« Frères de sang », création de la compagnie Dos à deux

 Artur Ribeiro , André Curti, Présence Pasteur, Avignon off, du 9 au 31 juillet

— Par Michèle Bigot—

 freres_de_sang-2Frères de sang est un spectacle théâtral total dans lequel la pantomime la danse, et plus largement la gestualité, accompagnées et rehaussées par le jeu des lumières, des mouvements des déplacements constituent un système de significations des plus denses.

Sans le secours d’aucune parole, les personnages installent peu à peu tout le jeu des relations complexes qui unissent et divisent les familles.

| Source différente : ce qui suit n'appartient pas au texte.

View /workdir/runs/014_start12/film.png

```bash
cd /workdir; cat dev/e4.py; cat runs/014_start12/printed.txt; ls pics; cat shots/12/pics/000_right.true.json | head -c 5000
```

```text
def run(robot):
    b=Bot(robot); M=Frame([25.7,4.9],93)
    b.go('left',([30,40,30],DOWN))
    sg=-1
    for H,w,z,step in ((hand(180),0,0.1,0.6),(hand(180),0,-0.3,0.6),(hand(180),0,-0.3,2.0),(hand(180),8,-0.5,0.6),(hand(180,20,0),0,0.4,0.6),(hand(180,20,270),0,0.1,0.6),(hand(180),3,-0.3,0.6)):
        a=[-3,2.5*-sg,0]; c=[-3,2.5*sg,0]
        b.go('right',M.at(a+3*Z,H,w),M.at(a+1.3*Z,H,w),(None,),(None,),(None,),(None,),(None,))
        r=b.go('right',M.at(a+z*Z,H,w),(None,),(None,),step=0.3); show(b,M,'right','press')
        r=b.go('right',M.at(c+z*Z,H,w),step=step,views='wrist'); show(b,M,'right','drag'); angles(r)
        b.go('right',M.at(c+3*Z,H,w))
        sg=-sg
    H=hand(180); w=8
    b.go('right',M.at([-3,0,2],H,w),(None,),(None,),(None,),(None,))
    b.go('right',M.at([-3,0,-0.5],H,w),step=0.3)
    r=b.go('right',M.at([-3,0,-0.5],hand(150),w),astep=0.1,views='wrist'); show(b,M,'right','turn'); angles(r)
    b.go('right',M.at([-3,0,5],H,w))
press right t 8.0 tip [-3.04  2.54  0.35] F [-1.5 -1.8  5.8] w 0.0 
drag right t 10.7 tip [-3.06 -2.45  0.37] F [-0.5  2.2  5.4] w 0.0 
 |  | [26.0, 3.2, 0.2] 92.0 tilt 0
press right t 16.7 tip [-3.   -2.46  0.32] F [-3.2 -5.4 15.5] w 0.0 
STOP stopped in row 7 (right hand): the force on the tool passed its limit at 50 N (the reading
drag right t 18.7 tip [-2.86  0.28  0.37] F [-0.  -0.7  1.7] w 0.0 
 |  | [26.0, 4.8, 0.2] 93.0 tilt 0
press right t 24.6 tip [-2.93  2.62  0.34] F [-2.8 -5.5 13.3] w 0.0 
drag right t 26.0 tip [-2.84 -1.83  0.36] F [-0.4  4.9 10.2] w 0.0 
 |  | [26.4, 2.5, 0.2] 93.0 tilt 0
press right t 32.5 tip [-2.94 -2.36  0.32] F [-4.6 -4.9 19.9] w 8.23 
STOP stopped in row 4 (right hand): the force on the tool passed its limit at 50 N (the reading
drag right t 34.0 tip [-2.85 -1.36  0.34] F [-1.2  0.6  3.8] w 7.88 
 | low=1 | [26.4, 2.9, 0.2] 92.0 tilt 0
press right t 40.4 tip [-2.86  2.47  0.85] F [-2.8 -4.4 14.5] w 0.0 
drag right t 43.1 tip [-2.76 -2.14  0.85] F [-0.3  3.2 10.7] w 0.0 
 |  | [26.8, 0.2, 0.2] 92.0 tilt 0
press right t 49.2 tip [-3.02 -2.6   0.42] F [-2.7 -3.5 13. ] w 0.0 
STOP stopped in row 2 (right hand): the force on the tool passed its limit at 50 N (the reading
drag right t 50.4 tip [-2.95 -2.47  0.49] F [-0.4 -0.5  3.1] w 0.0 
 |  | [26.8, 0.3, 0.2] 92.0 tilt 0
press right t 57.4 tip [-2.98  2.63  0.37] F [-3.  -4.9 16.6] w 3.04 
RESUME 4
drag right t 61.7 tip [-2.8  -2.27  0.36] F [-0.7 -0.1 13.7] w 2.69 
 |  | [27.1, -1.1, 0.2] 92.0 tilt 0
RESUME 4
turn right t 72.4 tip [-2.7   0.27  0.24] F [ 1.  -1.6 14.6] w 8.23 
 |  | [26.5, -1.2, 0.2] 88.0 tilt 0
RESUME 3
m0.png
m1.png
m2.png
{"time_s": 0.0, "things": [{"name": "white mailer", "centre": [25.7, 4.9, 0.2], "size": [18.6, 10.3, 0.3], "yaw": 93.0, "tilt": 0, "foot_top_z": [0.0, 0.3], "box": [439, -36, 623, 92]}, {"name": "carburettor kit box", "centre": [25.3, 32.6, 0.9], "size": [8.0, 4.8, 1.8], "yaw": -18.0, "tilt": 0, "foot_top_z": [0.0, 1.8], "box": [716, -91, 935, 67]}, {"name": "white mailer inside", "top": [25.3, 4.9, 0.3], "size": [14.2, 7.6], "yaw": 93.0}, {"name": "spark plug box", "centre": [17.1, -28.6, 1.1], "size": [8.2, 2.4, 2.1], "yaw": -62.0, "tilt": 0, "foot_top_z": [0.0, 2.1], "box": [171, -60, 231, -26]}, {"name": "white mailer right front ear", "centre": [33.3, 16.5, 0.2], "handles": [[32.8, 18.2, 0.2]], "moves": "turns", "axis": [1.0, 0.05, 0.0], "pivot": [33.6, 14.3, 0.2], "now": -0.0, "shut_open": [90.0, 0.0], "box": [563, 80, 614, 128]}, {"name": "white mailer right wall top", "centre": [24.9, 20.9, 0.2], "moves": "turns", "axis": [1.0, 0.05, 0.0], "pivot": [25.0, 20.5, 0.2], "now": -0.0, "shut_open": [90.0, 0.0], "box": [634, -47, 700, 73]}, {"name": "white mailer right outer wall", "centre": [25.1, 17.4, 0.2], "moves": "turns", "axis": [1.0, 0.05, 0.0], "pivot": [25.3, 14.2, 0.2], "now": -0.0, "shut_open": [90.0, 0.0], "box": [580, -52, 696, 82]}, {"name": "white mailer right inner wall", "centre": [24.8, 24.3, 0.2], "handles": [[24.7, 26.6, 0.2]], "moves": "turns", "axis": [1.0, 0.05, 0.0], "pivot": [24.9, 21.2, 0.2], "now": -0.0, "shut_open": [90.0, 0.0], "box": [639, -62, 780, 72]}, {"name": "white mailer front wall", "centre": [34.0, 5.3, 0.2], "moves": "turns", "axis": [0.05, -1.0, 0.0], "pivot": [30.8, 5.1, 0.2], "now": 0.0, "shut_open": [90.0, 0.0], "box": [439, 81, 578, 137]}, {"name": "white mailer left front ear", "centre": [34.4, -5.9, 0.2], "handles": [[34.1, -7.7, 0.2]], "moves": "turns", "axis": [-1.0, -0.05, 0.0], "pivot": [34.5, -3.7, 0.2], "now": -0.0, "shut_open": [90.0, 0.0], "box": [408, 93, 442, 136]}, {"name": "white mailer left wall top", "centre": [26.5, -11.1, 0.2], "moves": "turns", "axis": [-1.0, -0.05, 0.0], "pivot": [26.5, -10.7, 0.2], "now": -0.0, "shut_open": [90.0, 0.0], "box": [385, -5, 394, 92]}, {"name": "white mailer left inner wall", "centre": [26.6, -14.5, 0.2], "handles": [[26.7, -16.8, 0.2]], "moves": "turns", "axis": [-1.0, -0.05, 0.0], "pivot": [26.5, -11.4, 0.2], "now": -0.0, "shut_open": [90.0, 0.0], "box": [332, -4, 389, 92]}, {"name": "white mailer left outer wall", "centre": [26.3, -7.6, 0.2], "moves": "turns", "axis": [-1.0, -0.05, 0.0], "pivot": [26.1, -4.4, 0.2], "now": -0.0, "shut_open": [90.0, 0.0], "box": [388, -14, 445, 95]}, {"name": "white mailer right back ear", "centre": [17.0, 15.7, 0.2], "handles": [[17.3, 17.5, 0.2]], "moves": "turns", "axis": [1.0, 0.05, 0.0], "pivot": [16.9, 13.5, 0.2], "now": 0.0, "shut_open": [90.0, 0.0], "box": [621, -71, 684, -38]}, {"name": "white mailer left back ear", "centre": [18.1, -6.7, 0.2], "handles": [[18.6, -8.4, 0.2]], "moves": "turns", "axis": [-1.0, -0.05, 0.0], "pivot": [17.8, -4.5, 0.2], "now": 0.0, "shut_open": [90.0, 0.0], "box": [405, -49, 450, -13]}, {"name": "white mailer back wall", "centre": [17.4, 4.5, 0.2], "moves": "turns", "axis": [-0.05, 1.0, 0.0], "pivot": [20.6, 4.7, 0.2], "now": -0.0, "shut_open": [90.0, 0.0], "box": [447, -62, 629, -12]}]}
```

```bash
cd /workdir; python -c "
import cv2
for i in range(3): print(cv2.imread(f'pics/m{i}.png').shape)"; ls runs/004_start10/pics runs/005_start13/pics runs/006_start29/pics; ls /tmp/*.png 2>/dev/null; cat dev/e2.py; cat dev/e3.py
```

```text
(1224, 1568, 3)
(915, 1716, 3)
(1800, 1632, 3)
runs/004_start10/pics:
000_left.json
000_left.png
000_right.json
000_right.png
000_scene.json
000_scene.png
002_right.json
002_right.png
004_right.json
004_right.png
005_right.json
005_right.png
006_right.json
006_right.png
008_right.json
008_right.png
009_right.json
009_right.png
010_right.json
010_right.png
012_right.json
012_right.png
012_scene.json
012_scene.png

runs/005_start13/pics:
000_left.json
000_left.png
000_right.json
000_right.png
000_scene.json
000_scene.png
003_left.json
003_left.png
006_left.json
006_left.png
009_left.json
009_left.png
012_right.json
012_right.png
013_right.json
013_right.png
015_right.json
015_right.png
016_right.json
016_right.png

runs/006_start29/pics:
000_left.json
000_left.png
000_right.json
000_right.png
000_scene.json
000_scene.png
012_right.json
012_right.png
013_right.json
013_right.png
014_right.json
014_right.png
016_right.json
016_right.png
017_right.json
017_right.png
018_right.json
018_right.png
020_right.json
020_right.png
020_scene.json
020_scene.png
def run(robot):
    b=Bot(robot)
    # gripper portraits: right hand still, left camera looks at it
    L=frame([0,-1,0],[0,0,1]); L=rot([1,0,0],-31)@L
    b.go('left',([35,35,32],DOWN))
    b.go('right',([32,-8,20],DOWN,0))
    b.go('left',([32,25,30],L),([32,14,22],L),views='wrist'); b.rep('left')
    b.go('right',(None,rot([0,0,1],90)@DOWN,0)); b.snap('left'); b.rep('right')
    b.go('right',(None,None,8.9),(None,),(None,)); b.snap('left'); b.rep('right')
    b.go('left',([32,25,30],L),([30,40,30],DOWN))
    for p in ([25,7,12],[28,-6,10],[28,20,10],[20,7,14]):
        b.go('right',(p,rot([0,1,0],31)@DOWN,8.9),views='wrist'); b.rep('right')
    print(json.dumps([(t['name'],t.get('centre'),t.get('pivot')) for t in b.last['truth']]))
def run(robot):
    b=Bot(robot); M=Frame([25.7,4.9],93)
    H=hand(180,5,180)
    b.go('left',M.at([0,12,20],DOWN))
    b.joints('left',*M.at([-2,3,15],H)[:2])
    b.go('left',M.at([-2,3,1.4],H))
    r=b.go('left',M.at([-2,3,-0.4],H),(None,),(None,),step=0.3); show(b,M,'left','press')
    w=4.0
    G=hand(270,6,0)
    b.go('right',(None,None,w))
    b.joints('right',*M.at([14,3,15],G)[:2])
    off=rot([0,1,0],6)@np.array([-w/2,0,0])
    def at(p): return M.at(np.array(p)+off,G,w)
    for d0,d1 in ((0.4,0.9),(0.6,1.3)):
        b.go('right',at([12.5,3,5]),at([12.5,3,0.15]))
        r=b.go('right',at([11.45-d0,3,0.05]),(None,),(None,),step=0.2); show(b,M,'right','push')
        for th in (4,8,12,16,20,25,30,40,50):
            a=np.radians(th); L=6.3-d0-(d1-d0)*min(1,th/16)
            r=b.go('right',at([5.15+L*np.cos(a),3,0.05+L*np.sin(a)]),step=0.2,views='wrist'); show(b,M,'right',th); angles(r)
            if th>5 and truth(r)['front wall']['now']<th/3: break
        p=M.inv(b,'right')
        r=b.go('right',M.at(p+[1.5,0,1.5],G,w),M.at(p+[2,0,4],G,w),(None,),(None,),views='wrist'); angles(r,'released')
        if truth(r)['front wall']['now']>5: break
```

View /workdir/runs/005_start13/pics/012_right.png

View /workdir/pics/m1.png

Toute la charge affective qui irrigue la fratrie, dans sa relation orageuse avec la mère est rendue sensible dans une série de scènes archétypiques de la vie familiale. Tout commence avec les retrouvailles des frères : le père vient de mourir, les frères se chargent de la toilette mortuaire.

 

La mort du père autorise alors une plongée dans l’enfance. A partir de ce bond dans le passé, la construction narrative suit le fil chronologique de la vie familiale, la petite enfance, les jeux, les rivalités, les naissances, et tous les accidents de la vie. Le père quitte le foyer, les garçons se retrouvent seuls face à la mère, entre déchirement de la jalousie et complicité contre la figure maternelle aussi aimée que redoutée.

 

Les scènes comiques alternent avec les plus dramatiques voire les plus pathétiques. L’émotion est toujours intense ; elle est palpable dans le silence tendu des spectateurs. L’ambiance est lourde, chargée par les jeux d’ombre. Le noir s’impose largement dans les éclairages, tous les modes de rotation règlent le mouvement, le silence est pesant, parfois brisé par les bruits grinçants des jeux et des bagarres entre frères. Car entre frères, même la tendresse est brutale, tant dans la rivalité que dans les cajoleries maladroites qu’ils dispensent à leur mère. Et la mère semble perdue dans ce tourbillon émotionnel, marionnette désarticulée, fantoche tiraillé entre sa vie de femme et le devoir maternel, dépassée par tout ce débordement affectif qu’elle ne peut endiguer.

 

Par un effet de clôture des plus attendus, le drame se termine comme il avait commencé , mais par inversion des événements de retrouvaille/séparation des frères, s’éloignant définitivement dans l’ombre de l’oubli.

 

Au total un spectacle d’une intense émotion, qui touche chacun dans le plus sensible de son histoire personnelle.